69 – Corinne

 

J’ai des troubles neurologiques et cognitifs fluctuants associés a un état de fatigue extrême qui peuvent avoir un impact important sur mon fonctionnement.

Ma résistance au stress étant fortement diminuée, et les situations de pression, d’urgence, de surcharge ou de sollicitations multiples peuvent aggraver de manière significative ces troubles.

Dans ces moments-là, mes difficultés peuvent devenir plus marquées : pertes de moyens, confusion, ralentissement, difficultés à comprendre ou à restituer des informations, oublis, erreurs involontaires, fatigue intense ou impossibilité de fonctionner normalement.

Concrètement, il peut m’arriver :

d’avoir des brouillards cognitifs importants associés, ou des moments de désorientation avec des difficultés à me déplacer, parler, interagir ;

d’avoir des difficultés d’élocution ou de chercher mes mots ;

de mélanger certaines informations ou certains termes ;

de ressentir des vertiges et une fatigue extrême pouvant parfois rendre les déplacements ou la présence physique au travail impossible et une limitation des activités quotidiennes et professionnelles ;

d’avoir des lenteurs de compréhension ou de traitement de l’information ;

de rencontrer des incompréhensions lorsque plusieurs sujets sont abordés en même temps;

de penser avoir effectué certaines tâches alors qu’elles ne l’ont pas été ;

à l’inverse, de réaliser certaines actions sans en garder un souvenir clair ;

d’avoir des oublis, des absences, perte de mémoire;

de me questionner subitement sur une info que je connais depuis toujours (une orthographe, une adresse, un numéro de CB) et me retrouver face a un vide abyssal ;

de ressentir une hypersomnolence diurne, et de grandes difficultés à me lever le matin ;

d’avoir des troubles sensoriels importants, notamment :

une hypersensibilité à la lumière artificielle (d’où le port de lunettes teintées) ;

une intolérance aux variations thermiques (chauffage, climatisation) ;

une sensibilité au bruit (hyperacoustie aux sons electroniques);

des douleurs musculaires et articulaires diffuses, des courbatures comme si j’avais la grippe, perte de tonus musculaire

corps grippé, douloureux, raide ; courbatures, raideurs dans les jambes très invalidantes

de me sentir comme emmurée dans mon corps, morte-vivante, zombie, sensation d’être dans un monde parallèle

alternance insomnies, hypersomnies, sommeil non réparateur, difficultés au réveil

tension très basse (entre 8.5 et 9.6)

conséquences :

mode survie, repli total sur moi, vie monacale, confinée

deuil de ma vie d’avant

alternance espoir/déception quand je ressens un mieux suivi d’un nouvel effondrement/crash

perte de vie sociale, amicale, sentimentale – solitude extrême

difficultés à me déplacer : marcher ; je ne conduis plus, ni vélo

parfois je ne peux même pas lire ni écouter de la musique

j’évite le téléphone, les conversations, certaines personnes qui me « pompent »

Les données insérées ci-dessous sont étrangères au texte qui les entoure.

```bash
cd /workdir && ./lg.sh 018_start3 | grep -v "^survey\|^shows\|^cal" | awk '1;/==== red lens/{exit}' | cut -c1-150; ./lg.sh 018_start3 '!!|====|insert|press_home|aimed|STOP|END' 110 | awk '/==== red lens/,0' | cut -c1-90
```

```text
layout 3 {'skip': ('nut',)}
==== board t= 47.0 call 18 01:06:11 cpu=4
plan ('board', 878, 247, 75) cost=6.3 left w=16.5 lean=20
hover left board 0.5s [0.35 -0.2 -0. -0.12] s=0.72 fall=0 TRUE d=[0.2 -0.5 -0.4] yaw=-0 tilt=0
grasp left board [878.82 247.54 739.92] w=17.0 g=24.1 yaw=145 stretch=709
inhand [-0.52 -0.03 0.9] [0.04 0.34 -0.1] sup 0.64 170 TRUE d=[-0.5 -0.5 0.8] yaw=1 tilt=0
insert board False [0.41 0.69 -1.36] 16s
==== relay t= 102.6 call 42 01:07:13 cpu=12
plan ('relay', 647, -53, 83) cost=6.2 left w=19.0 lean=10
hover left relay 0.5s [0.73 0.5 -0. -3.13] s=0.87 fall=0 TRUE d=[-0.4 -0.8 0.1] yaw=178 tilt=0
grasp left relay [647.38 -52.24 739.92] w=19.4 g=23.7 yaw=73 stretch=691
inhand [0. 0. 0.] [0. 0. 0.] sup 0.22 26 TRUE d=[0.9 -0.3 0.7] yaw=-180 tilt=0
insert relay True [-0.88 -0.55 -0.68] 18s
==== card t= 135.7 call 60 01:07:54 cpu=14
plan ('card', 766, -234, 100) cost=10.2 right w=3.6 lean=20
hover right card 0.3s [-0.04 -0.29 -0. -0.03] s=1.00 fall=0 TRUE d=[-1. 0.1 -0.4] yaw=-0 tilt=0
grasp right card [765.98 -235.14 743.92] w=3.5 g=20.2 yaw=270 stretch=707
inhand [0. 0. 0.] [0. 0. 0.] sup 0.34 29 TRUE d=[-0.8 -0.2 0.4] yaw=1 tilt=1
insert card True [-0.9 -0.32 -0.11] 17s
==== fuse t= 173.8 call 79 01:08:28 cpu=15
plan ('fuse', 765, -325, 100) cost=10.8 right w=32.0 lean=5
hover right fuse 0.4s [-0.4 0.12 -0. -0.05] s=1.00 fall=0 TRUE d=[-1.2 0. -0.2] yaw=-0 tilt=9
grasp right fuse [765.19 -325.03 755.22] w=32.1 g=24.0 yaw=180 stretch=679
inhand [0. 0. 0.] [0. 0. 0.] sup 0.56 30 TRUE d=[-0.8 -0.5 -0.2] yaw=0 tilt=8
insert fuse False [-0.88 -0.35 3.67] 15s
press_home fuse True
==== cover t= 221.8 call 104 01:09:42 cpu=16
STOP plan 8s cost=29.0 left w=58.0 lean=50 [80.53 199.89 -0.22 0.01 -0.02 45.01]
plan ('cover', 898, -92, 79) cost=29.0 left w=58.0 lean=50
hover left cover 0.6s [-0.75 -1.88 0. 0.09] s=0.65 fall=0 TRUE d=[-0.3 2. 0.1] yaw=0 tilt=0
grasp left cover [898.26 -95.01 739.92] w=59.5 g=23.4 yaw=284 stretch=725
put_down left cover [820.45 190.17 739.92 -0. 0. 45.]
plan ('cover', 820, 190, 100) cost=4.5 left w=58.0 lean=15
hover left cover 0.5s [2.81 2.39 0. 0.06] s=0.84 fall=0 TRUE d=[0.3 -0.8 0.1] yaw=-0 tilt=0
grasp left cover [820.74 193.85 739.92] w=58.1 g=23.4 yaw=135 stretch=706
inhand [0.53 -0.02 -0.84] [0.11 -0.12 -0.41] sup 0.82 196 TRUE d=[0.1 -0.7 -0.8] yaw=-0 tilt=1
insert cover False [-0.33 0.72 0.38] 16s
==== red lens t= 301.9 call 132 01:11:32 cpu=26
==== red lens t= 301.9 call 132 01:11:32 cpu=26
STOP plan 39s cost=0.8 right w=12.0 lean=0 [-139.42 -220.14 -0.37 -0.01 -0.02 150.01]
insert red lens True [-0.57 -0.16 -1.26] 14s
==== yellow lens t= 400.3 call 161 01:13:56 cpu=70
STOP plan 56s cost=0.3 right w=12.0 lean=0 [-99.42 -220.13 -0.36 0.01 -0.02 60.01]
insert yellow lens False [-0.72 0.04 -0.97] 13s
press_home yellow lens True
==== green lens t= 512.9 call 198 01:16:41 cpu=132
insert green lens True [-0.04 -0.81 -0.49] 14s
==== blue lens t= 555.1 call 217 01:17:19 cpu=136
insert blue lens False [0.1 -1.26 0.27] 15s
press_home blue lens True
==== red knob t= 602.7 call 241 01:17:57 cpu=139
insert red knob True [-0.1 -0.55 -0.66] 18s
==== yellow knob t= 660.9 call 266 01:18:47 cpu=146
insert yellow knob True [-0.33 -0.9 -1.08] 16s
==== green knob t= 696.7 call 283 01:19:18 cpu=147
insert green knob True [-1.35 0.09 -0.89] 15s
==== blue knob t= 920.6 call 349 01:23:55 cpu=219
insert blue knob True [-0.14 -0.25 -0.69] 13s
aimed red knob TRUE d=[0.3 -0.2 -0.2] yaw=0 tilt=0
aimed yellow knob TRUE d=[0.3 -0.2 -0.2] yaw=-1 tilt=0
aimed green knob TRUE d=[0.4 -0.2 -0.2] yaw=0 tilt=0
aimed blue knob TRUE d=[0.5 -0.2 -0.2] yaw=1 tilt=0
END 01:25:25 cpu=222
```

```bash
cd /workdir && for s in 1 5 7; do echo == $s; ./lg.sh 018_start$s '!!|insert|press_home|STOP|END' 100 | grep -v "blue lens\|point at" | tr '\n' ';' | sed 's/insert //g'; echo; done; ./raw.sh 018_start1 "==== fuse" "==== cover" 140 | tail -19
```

non-reconnaissance de ce handicap invisible, incompréhension médicale

angoisse de l’oubli : TOC, peur d’oublier de fermer une fenêtre, de couper les plaques électriques etc.

recherches médicales poussées:

Dr Wetchoko : traitement SAMA – histaminose

Dr Cosserat : hypo-thyroidie, T3 reverse, polymorphismes DIO2, FUT2, MTHFR

Antécédants :

Infections urinaires chroniques, candidose

SIBO, dysbiose, intolérances alimentaires, hyperperméabilité intestinale, SII

Polyarthrite rhumatoïde

Hashimoto

Je vis ma journée comme un téléphone qui a 15-20% de batterie restante et qui doit tenir toute la journée, je compte mes efforts en mode économie d’énergie, en luttant contre l’évanouissement/effondrement complet ou le suraccident ; je reste couchée 22h sur 24 en dehors de mes obligations.

Je me sens dans le corps de quelqu’un qui a 90 ans, j’envie les personnes âgées qui sont plus en forme que moi.

Les premiers symptômes sont apparus en janvier 2006 après mon passage dans l’armée (vax fièvre jaune et fièvre typhoïde) avec perte de poids (amaigrissement) puis amélioration en 2012 avec mise en place d’une hygiène de vie stricte (alimentation hypo inflammatoire, sommeil, routines yoga, prise en charge psy, soins énergétiques etc.) jusqu’à retrouver un niveau de vie « satisfaisant » avec « métro-boulot-dodo » ce qui m’a permis tout de même d’avoir un enfant et de faire illusion bien qu’étant toujours en mode survie, je me concentrais sur l’essentiel, mon travail, puis rechute en janvier 2022 post infection covid.